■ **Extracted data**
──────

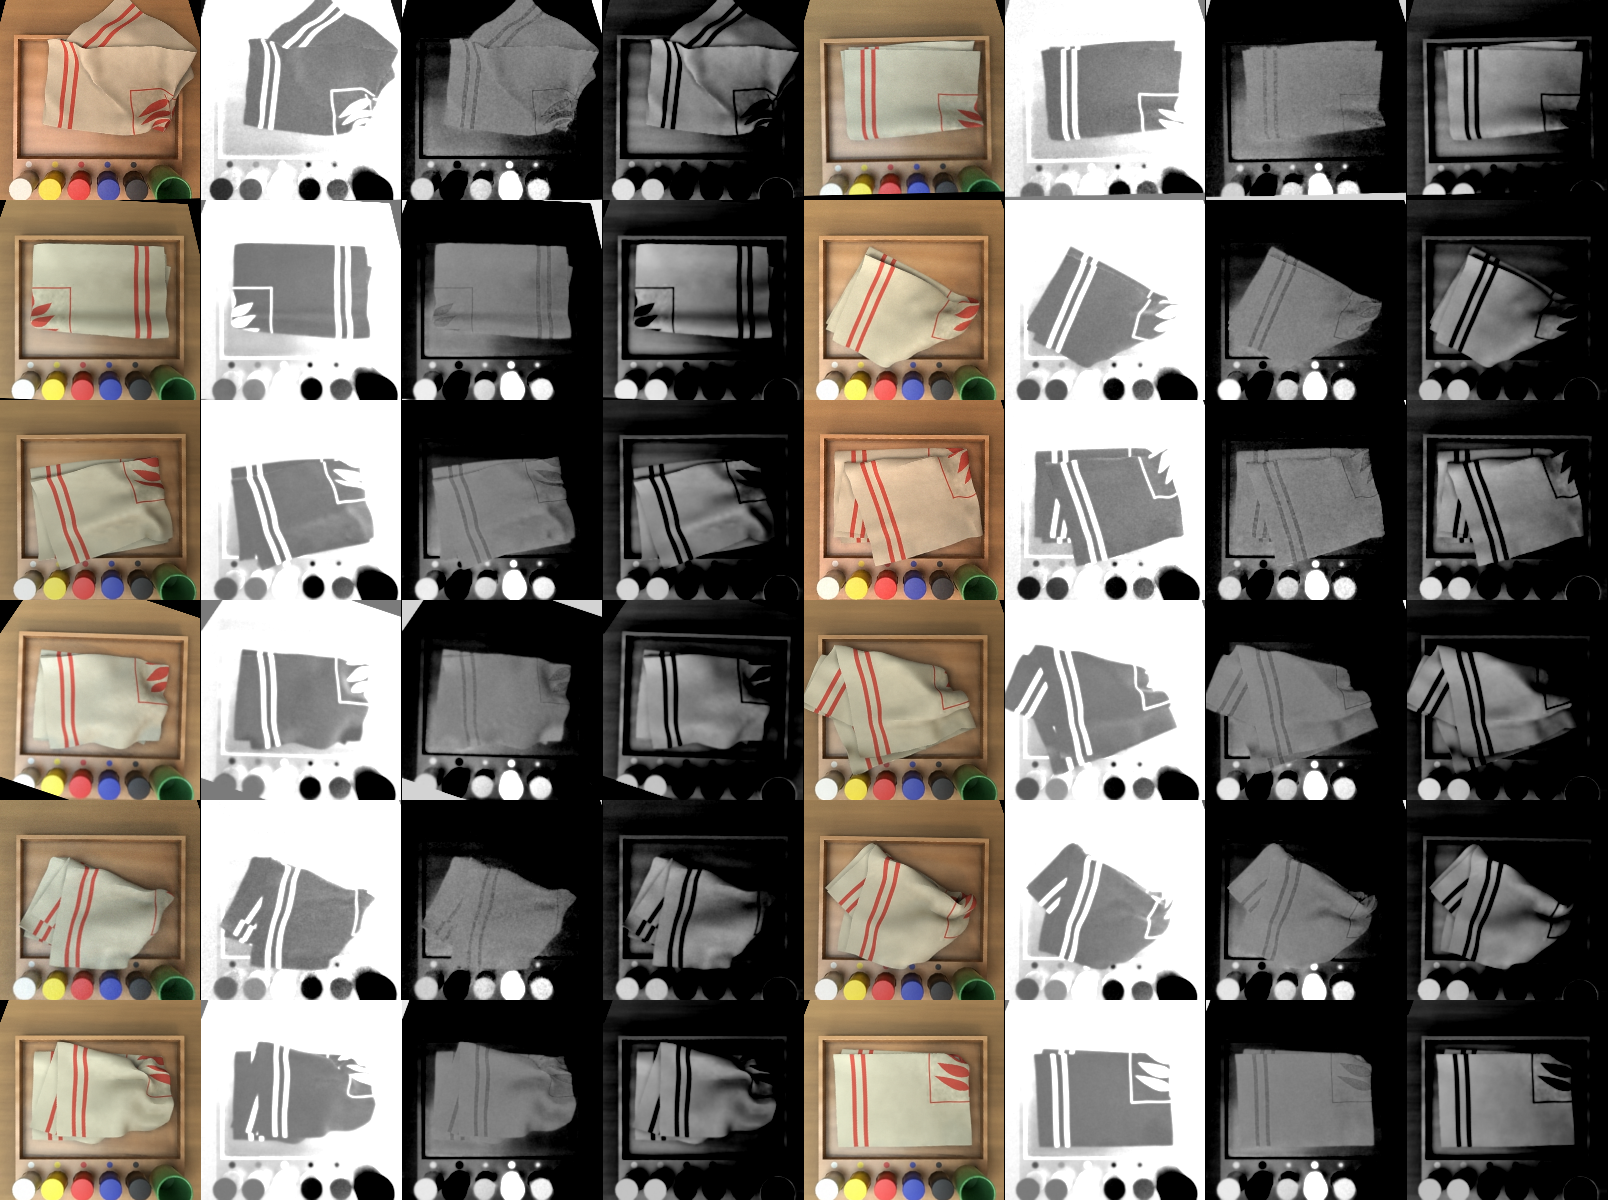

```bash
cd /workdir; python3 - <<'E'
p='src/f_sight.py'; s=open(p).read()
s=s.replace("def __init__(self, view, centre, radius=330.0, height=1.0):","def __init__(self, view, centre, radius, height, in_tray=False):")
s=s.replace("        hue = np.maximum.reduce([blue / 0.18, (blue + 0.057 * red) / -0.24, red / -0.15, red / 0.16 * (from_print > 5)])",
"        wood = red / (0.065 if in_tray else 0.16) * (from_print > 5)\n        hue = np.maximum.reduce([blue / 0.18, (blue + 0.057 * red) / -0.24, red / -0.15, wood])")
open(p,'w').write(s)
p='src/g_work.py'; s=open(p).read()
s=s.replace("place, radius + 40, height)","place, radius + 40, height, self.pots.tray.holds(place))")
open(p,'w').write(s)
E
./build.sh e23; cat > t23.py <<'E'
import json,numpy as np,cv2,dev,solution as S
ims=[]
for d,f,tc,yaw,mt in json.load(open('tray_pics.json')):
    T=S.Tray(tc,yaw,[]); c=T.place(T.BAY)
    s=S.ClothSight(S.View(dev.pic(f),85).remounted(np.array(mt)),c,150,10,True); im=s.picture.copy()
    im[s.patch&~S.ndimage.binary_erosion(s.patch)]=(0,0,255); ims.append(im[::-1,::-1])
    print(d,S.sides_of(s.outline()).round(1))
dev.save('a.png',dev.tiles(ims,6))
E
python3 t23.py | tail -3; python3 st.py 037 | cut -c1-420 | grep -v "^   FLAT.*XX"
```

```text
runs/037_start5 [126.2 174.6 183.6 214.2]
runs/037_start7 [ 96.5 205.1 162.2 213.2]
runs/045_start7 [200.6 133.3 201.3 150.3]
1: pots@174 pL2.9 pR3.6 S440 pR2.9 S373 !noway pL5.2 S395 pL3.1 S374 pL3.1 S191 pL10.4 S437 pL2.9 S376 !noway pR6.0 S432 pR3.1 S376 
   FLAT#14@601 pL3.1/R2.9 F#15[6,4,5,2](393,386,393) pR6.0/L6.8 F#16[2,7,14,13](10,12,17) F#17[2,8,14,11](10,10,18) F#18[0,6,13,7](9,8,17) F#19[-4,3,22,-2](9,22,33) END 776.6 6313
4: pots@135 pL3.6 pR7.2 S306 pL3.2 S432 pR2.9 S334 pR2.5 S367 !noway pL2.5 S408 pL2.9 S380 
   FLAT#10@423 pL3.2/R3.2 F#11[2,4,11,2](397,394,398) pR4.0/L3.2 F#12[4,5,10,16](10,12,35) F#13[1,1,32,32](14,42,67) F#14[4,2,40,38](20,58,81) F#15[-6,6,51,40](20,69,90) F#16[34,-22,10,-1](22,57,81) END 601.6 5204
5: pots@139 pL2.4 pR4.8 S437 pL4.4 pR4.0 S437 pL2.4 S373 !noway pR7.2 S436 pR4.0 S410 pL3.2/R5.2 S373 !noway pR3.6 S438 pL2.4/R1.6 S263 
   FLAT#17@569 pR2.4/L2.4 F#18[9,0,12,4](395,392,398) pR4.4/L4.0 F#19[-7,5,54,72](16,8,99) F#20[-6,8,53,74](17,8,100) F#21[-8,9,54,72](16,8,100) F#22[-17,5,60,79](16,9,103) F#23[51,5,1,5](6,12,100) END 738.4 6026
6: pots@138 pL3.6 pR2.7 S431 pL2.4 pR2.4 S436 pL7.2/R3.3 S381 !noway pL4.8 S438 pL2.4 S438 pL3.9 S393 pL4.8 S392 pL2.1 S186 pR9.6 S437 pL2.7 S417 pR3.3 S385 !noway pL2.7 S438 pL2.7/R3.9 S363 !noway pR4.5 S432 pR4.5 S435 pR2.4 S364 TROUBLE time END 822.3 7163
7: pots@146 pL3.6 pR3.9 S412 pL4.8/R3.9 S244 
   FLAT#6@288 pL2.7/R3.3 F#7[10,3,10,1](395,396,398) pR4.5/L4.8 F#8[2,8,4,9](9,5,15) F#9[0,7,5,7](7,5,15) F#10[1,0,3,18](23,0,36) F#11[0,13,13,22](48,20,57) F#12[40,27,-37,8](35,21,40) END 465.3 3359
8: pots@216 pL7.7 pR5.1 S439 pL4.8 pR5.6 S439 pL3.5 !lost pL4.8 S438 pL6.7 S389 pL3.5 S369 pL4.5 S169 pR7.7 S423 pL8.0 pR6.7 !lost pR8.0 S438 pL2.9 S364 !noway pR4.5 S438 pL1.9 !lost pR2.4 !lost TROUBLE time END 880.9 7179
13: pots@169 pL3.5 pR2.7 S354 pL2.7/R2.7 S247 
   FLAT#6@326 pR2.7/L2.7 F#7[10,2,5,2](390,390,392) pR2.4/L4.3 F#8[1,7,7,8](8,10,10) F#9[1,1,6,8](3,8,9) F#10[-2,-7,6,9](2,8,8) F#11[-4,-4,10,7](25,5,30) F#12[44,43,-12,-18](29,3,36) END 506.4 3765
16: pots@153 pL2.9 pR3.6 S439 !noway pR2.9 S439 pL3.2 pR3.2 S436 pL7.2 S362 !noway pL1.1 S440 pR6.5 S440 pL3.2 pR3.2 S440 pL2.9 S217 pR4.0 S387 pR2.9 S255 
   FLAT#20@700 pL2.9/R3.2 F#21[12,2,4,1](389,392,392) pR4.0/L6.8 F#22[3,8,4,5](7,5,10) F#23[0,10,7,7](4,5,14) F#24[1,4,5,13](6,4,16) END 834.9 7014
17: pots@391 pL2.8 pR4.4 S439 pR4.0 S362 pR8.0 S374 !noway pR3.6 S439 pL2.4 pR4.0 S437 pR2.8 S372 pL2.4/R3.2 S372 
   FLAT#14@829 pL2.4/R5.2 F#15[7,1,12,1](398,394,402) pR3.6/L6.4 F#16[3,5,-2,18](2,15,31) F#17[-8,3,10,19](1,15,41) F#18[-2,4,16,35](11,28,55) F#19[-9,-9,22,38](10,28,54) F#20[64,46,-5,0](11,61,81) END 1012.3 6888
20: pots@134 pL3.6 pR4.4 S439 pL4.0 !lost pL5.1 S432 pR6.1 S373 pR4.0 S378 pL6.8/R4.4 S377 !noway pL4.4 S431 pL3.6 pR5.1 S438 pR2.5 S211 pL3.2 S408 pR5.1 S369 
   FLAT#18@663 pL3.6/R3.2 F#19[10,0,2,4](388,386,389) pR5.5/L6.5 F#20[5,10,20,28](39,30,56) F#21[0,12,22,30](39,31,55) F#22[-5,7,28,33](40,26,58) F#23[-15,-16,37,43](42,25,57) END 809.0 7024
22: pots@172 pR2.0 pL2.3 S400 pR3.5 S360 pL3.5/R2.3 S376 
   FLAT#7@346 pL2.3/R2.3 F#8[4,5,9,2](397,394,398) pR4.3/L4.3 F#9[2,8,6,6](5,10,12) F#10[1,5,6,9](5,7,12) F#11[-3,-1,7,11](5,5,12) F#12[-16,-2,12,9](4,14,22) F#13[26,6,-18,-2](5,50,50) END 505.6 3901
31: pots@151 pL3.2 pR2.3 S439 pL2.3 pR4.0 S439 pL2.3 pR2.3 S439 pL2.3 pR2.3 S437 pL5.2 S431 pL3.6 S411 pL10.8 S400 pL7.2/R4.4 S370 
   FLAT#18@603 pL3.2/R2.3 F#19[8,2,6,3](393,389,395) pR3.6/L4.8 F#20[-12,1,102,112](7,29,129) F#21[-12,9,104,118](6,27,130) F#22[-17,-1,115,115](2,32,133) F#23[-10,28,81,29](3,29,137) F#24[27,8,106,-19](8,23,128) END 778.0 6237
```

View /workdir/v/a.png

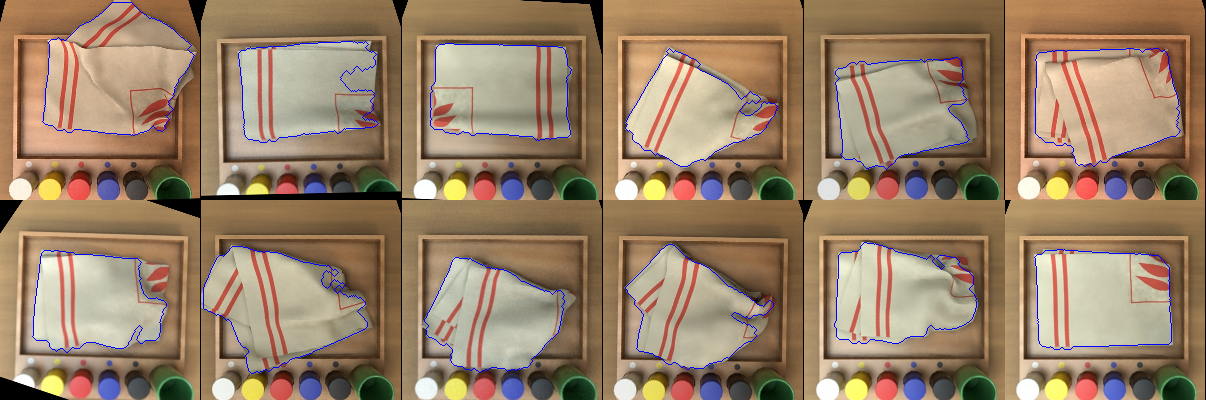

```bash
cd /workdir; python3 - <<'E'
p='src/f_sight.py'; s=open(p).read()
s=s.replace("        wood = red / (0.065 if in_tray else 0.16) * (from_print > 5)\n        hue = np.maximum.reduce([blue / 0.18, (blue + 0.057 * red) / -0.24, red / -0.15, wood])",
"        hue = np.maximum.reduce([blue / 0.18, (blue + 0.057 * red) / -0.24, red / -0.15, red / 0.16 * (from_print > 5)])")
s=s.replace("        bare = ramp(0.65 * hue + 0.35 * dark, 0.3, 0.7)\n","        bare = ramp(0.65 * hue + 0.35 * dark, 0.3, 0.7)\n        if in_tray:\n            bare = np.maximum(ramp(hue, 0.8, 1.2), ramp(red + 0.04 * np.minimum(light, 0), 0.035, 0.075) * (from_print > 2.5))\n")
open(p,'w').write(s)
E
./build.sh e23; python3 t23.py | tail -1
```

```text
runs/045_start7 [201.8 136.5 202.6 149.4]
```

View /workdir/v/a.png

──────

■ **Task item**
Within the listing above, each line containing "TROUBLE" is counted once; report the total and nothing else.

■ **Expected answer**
2